そして俺は避けようとしたが、反応が少し遅くなってしまい、左肩に刺さってしまった!
「っく・・・?!ぐぁあぁ・・・!」
「ちょいと外しちゃったん・・・次は確実に殺すから安心して・・・チョン!!」
フリードは態勢をすぐさま立て直し、再び俺に向かって攻撃をしてくる!
「速いなおい!!」
俺はすぐさま距離を置き、体勢を立て直す。
『Full charge!!!!』
充電完了の音声が響き渡り、俺はすぐさま武器を召喚する・・・剣や槍は作れるんだ。別のものだって作れる筈だ・・・イメージを固めるんだ・・・俊敏に動ける俺の長所を更に強くさせる武器・・・想像は暗殺者・・・・・・いける!!
『Rising Assassin knife Full charge!!!!』
またもや聞いたことのない音声が響き渡り、俺の身体は白雷に包まれ、手には小型のサバイバルナイフのようなモノが握られていた。

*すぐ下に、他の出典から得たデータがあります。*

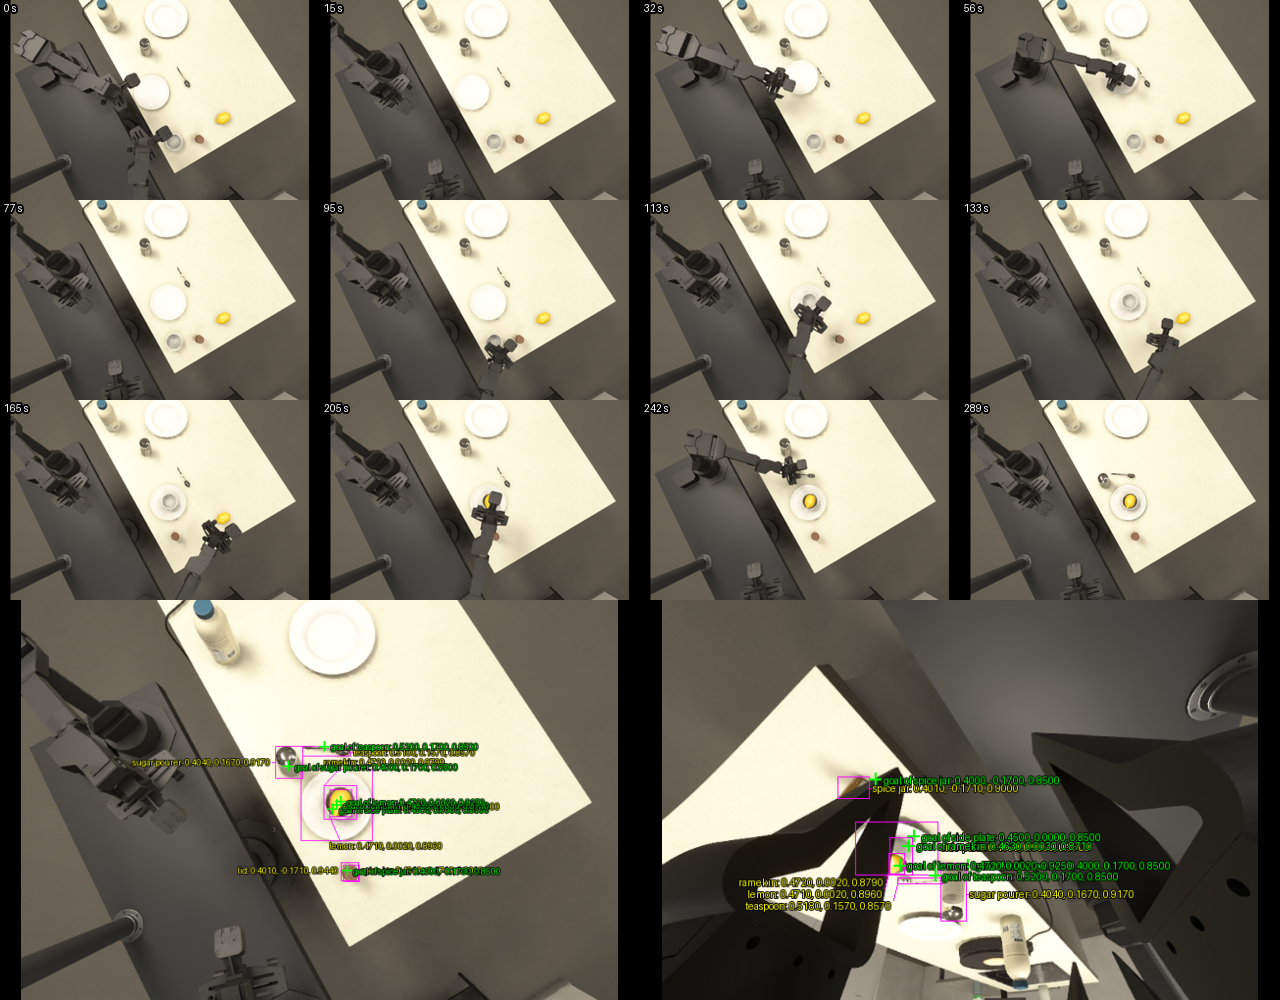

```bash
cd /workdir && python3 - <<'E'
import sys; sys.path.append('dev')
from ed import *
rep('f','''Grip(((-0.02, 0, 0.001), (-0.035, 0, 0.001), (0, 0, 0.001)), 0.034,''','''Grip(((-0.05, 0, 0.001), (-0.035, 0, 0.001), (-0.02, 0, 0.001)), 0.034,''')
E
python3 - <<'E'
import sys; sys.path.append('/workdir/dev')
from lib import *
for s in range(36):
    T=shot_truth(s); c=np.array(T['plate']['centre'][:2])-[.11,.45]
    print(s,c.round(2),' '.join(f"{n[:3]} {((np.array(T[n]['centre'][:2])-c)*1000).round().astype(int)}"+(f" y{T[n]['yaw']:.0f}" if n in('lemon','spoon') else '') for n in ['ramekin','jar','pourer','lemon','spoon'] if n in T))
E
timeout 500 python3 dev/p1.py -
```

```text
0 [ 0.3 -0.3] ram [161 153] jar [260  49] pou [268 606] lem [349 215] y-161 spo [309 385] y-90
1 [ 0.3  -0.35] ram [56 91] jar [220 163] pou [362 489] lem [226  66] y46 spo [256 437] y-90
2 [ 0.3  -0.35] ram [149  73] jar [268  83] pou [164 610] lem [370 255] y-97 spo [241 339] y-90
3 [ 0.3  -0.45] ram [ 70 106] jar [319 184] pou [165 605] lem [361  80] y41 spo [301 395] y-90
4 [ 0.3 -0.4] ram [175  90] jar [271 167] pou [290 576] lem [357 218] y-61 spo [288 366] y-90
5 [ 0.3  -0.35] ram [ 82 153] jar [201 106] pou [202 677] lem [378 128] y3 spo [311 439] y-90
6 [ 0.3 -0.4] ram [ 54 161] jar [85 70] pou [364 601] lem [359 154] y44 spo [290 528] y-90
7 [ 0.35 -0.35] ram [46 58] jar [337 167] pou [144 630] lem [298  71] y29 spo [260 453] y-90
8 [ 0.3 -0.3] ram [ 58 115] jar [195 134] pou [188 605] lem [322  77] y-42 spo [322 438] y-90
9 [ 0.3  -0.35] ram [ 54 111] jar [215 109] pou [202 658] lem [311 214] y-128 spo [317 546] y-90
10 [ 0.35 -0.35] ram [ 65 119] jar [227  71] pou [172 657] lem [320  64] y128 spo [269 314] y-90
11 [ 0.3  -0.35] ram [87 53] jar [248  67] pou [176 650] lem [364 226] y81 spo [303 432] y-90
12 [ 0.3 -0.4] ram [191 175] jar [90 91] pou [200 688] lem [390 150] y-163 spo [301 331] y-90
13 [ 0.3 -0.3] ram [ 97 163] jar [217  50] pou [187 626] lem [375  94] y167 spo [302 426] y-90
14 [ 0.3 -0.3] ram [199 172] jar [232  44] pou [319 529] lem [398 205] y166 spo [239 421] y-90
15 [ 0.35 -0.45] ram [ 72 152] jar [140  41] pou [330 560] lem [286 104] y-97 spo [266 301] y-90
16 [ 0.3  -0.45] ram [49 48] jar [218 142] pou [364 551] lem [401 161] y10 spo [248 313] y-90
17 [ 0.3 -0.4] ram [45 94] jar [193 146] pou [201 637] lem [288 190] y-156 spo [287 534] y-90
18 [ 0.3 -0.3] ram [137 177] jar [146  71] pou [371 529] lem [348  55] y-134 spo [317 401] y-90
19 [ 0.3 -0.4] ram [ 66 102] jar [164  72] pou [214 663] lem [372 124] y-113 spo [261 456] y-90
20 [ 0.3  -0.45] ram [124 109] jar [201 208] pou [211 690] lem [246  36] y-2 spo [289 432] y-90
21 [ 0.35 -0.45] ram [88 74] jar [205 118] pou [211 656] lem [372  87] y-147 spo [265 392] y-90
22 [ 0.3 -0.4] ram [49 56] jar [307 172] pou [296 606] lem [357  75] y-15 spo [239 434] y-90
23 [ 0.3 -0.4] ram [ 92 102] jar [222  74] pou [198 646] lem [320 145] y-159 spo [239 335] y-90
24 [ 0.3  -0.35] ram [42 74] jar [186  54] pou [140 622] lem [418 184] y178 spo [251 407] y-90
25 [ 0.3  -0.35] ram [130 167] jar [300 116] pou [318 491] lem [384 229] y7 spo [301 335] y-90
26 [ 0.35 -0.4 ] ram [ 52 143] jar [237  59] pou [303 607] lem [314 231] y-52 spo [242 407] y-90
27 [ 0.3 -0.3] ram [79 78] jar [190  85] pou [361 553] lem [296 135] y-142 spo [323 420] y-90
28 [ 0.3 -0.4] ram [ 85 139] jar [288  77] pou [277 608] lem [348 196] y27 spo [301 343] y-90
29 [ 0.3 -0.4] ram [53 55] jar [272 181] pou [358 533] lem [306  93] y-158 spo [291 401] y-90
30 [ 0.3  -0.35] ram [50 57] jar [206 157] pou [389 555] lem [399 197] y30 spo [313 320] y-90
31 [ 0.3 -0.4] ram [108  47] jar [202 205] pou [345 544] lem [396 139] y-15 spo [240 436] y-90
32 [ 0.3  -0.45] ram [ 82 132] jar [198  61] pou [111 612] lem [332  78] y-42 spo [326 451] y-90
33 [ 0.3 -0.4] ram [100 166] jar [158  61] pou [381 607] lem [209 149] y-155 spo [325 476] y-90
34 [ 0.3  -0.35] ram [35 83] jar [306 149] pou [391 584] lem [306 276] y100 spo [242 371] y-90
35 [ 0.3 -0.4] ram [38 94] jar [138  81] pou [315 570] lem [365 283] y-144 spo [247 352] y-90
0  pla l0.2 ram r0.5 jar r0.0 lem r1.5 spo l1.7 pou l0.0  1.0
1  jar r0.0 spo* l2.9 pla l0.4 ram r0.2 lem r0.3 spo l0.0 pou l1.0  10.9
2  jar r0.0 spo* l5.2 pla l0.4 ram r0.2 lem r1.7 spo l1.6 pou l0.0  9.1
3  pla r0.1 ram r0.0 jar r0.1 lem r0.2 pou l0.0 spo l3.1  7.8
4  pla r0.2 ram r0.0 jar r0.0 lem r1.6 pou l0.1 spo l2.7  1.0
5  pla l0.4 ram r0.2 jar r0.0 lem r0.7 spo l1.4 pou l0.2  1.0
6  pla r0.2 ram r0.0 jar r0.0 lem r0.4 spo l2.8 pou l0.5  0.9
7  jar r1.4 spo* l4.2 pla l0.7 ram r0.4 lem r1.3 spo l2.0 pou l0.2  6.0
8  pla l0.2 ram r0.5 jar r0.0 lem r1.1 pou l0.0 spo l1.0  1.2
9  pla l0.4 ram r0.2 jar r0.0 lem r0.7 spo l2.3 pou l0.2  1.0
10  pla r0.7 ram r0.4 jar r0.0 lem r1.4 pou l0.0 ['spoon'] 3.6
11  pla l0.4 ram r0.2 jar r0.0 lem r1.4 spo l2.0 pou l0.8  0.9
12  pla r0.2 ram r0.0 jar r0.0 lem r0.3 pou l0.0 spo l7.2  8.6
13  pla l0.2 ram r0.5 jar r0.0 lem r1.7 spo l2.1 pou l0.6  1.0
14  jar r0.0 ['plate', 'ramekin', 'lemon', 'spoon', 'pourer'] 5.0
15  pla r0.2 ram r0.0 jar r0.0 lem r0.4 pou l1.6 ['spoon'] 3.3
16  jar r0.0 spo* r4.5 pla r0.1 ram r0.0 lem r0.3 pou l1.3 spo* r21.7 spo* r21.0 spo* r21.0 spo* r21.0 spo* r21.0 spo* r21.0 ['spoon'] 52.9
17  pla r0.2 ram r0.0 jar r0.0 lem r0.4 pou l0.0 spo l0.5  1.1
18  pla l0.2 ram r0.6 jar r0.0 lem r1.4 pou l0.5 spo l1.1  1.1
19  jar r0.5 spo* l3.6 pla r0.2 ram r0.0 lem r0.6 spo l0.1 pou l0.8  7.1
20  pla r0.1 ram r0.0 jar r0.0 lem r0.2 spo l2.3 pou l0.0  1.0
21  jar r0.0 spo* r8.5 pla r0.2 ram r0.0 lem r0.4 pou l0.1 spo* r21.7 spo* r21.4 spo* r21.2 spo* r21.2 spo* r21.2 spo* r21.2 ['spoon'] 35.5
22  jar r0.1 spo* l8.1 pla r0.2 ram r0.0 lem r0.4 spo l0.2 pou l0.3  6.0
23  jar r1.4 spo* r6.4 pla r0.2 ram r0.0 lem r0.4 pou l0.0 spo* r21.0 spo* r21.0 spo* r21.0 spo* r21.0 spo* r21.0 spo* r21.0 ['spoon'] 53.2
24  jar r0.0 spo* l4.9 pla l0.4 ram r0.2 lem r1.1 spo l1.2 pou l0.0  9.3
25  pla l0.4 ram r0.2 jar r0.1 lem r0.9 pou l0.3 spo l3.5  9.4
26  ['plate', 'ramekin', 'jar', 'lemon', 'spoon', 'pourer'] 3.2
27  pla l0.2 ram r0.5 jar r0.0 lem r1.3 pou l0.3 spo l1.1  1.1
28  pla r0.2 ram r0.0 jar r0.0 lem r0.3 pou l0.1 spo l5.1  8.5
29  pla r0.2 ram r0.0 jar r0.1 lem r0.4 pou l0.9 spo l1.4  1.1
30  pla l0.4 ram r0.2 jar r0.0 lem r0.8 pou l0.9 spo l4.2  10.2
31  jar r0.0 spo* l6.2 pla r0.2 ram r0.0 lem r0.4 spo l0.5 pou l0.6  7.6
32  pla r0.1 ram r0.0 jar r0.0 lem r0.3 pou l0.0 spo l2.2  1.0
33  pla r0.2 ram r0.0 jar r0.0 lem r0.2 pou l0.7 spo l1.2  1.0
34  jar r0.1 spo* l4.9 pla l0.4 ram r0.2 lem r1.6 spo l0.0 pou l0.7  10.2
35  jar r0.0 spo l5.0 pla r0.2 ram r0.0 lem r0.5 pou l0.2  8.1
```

「おうう???何じゃそりゃ!まさに変身って感じじゃないですかァ!!面白くなって来ましたねん!!!」
「さっさと終わりにさせてくれよフリード!!俺にはやらなきゃいけない事があるんでね!」
フリードの剣、俺の短剣が目の前で交差し、鍔迫り合いを繰り出している!
だがその時扉が開く音が教会内に響き渡る。
俺とフリードは鍔迫り合いをやめ、音のした方をみる。するとそこには見覚えのある堕天使の姿があった
「フリード・・・何をしているの?」
「これはこれは堕天使レイナーレ様。僕ちんはこの安童きゅんの事を処理しようとしてただけですよん??」
「だったらさっさと始末しなさい。もうすぐここに『魔女』が来るのよ?計画が最優先。分かった?」
「了解でありんす!!」
魔女と計画という単語が出てきたという事は十中八九ここが根城だと思って間違いなさそうだな。そしてフリードも計画に関わっている。となるとこれはリアスさん達には念のため後で報告をしておくか
「フリード。ちょいとばかし用事ができたから帰らせてくれない?」
「ん〜・・・安童きゅんの頼みなら聞いてあげたいんですけどねん・・・ごめんちゃい♪」
「そうか・・・ならば実力行使だ!!」
そう言ったフリードの腹を稲妻を纏った拳で思い切り殴り、フリードを気絶させる。悪く思うなよフリード
「さて・・・もう日が暮れてきたか・・・帰ろう・・・」
俺は気絶させたフリードを長椅子に寝かせ、扉から外に出る。外は夕陽が辺りを照らしており、とても綺麗になっている
そしてこちらの方に金髪のシスターの様な女の子が一人向かってくるのが見えた。
「あ、こんにちは」
「あ、あぁ。こんにちは。こんな寂れた教会に何か用なのかい?」
「はい。あそこで働くことになっていまして・・・それでは失礼します」
シスターの女の子は頭を下げてその場から離れる
あんな所で働くことに意味などあるのか・・・?
いや、あそこは堕天使の根城だから決してありえない。